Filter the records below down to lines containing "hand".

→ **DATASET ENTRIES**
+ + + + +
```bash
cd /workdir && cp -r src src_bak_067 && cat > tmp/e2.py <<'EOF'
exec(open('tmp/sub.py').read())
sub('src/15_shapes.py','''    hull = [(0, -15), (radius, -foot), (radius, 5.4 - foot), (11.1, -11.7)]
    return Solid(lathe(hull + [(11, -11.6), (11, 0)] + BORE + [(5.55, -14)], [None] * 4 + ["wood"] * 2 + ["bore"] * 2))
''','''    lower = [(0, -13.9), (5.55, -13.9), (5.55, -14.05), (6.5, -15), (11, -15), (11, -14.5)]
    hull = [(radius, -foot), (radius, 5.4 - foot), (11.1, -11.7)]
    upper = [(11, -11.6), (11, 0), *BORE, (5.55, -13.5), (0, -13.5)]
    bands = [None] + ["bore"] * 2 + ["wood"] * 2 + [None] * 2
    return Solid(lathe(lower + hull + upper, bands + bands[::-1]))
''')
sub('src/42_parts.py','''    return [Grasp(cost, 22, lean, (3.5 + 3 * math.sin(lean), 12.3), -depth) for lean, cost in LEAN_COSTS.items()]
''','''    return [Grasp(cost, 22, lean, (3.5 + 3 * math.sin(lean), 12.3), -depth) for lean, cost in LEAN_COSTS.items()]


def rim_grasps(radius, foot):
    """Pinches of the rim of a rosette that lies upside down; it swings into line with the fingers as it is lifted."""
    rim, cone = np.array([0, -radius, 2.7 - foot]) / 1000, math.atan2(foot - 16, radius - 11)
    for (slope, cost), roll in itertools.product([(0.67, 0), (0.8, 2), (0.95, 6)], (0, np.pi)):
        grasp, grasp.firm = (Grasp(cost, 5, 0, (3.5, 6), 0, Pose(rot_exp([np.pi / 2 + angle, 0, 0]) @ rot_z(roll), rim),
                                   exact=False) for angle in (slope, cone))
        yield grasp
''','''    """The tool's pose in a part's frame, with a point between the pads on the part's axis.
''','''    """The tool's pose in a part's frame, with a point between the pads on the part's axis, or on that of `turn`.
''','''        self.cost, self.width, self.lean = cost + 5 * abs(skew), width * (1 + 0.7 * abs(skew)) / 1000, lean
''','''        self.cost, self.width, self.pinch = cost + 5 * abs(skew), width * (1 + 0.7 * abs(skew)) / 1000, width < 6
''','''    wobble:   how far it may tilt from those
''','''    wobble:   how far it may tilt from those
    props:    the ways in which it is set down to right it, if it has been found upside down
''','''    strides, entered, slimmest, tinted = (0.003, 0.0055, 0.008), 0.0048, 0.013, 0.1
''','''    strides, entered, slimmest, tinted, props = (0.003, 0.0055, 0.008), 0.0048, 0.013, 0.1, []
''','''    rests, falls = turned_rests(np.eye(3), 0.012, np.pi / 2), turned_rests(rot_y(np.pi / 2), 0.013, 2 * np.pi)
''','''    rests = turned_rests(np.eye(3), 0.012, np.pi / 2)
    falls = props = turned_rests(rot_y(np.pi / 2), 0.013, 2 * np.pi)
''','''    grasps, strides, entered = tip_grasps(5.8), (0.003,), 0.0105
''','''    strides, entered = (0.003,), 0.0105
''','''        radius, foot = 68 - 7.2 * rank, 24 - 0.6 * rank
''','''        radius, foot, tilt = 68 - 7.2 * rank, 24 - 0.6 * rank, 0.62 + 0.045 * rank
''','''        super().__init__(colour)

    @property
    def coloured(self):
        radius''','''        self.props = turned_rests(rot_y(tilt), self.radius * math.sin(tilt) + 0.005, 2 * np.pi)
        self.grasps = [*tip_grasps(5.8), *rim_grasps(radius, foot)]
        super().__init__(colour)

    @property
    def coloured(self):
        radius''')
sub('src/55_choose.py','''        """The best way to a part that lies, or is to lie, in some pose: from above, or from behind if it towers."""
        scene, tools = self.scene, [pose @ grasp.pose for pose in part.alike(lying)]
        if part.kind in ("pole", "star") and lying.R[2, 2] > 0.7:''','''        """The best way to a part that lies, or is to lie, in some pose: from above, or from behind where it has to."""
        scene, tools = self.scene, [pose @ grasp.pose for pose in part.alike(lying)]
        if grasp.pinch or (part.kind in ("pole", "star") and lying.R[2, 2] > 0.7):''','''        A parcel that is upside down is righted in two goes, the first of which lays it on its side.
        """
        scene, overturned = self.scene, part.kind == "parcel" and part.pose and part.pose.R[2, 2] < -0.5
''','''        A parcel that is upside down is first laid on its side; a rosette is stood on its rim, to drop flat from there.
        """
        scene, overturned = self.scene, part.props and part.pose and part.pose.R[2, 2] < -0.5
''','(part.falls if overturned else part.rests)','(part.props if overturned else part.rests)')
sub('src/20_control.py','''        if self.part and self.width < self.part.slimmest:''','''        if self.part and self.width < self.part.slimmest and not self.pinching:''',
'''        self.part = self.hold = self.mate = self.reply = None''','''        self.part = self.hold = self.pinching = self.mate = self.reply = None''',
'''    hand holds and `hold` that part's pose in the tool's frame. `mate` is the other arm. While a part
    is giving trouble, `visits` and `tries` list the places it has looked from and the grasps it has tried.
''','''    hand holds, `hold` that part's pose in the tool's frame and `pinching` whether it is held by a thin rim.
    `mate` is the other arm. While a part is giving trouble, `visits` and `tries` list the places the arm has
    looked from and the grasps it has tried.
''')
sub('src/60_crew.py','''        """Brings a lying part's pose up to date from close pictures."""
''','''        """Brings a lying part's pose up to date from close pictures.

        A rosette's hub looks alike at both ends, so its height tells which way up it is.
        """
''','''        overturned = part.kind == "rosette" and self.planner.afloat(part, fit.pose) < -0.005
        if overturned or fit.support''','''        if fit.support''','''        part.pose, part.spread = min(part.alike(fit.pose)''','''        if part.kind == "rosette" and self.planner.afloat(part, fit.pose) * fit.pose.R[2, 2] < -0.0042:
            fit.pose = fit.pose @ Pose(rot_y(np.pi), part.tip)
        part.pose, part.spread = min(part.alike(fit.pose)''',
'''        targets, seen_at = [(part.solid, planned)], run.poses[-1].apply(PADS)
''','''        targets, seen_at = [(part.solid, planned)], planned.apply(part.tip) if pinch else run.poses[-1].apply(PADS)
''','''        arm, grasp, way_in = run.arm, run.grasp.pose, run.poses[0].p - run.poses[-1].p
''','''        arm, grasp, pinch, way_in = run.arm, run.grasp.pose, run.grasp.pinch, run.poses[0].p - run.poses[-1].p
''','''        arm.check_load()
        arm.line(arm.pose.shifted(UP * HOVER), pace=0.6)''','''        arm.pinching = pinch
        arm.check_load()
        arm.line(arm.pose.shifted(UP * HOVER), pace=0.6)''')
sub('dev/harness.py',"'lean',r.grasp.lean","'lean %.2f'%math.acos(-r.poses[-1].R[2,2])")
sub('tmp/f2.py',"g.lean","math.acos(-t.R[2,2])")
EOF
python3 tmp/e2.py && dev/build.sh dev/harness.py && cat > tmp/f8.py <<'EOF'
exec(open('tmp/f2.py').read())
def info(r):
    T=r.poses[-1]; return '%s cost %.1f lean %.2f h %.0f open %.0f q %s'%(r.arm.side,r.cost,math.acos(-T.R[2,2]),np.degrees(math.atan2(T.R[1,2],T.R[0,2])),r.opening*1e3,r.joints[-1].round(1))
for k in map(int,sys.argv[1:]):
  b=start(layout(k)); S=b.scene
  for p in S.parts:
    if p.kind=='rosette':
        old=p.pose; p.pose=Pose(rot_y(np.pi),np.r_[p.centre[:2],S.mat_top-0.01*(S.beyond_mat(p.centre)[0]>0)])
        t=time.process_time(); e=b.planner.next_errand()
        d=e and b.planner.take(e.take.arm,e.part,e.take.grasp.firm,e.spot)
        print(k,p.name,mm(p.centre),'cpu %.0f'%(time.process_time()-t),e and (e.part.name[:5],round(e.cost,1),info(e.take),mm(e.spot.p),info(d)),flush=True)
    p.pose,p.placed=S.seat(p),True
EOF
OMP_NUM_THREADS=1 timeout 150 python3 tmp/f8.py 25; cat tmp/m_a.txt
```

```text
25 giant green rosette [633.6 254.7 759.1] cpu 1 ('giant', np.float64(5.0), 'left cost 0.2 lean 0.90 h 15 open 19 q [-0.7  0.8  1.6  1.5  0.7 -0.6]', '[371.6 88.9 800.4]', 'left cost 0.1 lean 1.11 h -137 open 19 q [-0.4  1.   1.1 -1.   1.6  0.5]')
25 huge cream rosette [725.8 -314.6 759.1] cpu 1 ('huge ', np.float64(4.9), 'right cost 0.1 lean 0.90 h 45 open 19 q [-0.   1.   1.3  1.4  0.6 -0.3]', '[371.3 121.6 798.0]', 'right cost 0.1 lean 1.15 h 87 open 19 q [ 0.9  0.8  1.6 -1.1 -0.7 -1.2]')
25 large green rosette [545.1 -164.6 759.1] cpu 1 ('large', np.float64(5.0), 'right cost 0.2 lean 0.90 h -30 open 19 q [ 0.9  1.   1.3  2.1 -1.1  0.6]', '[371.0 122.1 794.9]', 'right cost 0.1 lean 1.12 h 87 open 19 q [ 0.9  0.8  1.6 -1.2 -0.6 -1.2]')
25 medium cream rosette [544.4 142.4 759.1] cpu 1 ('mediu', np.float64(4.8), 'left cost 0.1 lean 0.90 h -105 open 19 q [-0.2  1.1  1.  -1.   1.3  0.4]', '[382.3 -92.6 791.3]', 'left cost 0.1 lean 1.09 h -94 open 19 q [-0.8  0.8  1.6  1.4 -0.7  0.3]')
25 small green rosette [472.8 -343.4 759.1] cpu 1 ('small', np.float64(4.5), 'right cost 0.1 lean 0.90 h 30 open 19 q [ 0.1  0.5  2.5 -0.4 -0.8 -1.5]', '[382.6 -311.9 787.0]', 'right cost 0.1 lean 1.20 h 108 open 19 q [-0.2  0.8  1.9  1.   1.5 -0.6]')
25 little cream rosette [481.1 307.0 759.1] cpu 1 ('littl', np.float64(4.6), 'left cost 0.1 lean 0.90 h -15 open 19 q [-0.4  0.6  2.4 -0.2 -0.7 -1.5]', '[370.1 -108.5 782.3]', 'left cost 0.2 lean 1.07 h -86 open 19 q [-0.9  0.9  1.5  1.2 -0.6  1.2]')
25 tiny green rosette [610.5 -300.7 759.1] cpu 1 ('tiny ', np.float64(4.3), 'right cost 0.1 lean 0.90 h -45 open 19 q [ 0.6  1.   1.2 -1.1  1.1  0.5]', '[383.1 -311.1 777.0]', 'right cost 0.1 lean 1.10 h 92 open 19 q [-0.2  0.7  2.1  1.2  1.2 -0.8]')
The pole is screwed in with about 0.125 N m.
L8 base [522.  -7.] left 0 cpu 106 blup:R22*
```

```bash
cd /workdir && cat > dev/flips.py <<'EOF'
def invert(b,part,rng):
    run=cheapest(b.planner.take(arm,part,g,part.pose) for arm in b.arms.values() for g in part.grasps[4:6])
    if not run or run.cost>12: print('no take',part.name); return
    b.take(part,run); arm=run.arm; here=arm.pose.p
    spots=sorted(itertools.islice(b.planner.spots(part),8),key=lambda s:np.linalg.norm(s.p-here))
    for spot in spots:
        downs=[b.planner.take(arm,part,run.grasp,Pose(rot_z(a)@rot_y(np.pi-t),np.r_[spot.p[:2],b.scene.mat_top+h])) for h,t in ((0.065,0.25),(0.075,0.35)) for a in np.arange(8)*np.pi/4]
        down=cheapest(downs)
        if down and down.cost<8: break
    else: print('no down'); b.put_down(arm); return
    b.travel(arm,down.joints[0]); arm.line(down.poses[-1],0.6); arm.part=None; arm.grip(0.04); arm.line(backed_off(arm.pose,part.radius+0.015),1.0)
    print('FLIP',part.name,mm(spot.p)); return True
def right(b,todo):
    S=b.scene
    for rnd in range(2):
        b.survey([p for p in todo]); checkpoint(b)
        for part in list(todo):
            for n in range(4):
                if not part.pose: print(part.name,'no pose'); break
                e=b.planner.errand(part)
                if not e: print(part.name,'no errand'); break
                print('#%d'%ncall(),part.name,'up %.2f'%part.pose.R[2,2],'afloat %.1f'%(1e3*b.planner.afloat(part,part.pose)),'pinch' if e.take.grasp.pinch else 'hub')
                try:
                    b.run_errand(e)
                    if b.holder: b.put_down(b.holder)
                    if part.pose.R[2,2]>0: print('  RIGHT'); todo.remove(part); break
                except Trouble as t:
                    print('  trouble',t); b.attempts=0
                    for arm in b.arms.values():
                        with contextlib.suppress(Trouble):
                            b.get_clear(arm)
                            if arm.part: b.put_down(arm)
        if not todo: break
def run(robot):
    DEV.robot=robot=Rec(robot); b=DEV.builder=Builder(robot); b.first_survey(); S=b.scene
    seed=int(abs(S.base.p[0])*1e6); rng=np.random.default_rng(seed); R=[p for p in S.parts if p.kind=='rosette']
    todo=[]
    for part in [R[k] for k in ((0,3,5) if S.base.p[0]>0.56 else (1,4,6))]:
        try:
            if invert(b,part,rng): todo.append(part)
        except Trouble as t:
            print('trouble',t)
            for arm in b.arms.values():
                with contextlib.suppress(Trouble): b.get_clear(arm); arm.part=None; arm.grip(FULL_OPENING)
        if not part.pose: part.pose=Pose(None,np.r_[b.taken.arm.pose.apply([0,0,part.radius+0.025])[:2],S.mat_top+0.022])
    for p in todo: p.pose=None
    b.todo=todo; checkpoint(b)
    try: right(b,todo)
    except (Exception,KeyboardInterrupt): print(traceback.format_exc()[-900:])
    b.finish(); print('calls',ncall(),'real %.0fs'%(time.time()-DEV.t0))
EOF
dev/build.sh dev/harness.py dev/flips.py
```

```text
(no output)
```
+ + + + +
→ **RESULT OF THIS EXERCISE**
'''    hand holds and `hold` that part's pose in the tool's frame. `mate` is the other arm. While a part
''','''    hand holds, `hold` that part's pose in the tool's frame and `pinching` whether it is held by a thin rim.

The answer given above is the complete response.